Breakout add (smaller size) Daily close above 42.20, followed by holding above 41.50 on a retest.
Stop: For Entry A, a clean stop is below 38.00 on a daily close. For deeper entries, stop can be below 34.70 on a daily close.
Targets
Target 1: 42.20 (retest and first profit point if you bought pullback)
Target 2: 45.00 (first psychological extension area)
Target 3: 48.00 (next continuation objective, reassess there)
Bottom Line
These three names give you three different “AI-adjacent” exposures that investors often lump together.
ASML is the purest structural moat. It deserves premium treatment, but that’s exactly why you insist on pullback entries into support rather than chasing.
Aixtron is the volatility play on compound semiconductor tooling. It can outperform in the right part of the cycle, but only if you respect Fibonacci support and avoid buying right under resistance.
Infineon is the electrification and power efficiency lever. AI needs electricity as much as it needs compute. The chart is strong, but the best risk-reward still comes from letting price come back to moving-average support.
If you do one thing across all three, do this: define your entry zones, define your stop, and let the market prove continuation before you size up.
This article is for informational and educational purposes only and does not constitute investment advice, a recommendation, or an offer to buy or sell any security. All views expressed reflect personal analysis at the time of writing and may change as market conditions evolve. Investing in equities involves risk.

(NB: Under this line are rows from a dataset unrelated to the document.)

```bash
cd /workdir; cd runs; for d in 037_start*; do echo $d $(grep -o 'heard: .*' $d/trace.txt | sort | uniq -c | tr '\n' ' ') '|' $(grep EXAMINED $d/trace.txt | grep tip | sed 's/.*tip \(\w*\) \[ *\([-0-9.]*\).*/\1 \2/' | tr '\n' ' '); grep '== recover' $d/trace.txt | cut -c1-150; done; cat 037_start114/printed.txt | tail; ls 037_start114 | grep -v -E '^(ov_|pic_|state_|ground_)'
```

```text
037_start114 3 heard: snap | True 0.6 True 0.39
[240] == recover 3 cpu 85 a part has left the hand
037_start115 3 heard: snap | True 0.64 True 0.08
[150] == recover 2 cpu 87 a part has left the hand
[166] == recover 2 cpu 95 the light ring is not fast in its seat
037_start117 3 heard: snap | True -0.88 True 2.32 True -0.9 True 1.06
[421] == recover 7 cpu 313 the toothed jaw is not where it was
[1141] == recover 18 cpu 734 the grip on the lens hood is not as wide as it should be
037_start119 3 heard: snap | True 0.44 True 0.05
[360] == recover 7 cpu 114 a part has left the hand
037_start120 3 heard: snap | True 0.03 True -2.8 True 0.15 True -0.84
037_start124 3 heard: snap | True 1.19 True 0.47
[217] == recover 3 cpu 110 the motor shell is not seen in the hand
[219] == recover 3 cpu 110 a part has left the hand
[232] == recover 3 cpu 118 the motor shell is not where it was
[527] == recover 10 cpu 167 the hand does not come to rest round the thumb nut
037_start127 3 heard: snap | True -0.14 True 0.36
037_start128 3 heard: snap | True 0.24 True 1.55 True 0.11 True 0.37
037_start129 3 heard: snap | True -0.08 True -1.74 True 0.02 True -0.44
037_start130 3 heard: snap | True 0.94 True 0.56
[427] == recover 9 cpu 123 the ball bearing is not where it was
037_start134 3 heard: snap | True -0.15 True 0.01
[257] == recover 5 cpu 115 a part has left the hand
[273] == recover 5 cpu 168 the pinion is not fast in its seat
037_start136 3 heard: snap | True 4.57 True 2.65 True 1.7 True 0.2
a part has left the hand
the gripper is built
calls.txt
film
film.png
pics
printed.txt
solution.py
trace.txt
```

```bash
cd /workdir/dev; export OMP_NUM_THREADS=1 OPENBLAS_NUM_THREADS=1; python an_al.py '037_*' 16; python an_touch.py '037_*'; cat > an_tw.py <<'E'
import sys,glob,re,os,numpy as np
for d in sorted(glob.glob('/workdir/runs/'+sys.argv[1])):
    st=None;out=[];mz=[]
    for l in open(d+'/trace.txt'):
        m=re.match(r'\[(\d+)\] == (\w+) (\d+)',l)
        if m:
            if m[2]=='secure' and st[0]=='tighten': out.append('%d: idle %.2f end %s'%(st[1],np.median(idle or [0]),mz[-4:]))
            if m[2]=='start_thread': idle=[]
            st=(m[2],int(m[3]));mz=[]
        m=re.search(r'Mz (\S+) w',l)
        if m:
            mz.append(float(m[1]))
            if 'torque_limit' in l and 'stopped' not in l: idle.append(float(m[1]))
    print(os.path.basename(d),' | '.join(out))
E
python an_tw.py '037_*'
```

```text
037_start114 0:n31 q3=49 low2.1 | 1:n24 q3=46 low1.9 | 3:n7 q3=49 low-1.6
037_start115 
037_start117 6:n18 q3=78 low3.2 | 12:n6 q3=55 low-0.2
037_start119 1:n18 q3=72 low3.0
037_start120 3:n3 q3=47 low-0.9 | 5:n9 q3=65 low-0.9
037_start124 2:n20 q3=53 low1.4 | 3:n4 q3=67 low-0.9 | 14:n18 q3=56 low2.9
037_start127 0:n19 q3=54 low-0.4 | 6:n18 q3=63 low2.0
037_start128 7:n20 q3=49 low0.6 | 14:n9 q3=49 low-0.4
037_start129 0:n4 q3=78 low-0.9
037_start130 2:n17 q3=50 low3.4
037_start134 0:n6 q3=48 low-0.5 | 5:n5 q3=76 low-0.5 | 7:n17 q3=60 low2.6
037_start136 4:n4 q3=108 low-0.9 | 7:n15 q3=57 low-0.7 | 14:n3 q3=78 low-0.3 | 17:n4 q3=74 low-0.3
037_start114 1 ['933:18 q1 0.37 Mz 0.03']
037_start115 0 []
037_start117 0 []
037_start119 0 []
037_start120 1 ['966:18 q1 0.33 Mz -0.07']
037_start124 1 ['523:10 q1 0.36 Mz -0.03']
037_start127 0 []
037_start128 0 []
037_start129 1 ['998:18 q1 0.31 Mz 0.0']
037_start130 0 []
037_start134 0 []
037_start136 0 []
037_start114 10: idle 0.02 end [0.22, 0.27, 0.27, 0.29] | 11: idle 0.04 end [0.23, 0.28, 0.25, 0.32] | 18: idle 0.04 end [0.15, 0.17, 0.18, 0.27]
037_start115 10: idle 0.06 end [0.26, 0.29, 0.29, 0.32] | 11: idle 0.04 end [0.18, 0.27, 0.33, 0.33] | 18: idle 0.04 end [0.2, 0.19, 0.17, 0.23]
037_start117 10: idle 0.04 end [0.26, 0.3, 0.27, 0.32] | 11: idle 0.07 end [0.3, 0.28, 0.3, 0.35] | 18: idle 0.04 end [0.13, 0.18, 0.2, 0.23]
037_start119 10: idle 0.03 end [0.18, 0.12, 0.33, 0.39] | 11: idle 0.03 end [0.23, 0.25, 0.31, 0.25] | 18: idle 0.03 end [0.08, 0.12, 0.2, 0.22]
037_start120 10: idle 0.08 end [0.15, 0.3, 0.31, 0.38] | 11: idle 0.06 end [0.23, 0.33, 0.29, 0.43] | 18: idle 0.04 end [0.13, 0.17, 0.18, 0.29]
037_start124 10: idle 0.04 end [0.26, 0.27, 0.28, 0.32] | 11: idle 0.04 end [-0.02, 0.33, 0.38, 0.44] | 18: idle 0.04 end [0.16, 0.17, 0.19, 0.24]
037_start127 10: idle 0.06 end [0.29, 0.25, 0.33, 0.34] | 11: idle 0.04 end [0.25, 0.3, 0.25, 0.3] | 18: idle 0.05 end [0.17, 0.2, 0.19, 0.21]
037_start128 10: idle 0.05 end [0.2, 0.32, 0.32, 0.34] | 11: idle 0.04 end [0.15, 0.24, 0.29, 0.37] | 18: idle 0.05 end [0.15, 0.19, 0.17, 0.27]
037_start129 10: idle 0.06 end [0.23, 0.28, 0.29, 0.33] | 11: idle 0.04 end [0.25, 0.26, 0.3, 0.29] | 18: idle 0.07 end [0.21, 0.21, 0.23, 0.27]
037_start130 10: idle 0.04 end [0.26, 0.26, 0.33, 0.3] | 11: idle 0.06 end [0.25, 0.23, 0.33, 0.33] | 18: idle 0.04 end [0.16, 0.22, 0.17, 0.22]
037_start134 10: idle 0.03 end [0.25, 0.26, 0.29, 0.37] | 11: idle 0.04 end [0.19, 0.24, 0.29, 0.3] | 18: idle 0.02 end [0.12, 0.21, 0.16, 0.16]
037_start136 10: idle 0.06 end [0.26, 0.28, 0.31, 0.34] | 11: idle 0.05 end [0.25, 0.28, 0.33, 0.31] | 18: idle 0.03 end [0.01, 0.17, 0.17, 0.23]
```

Really tight technial framing on all three names. The positioning of ASML as the monopoly tollbooth versus Aixtron as the higher-beta cycle play is spot on, most folks lump these together without recognizing the different entry disciplines required. I've traded semis for a while and the pullback-to-Fib framework you laid out here tends to work way better than chasing breakouts, especially with something as volatile as AIXA.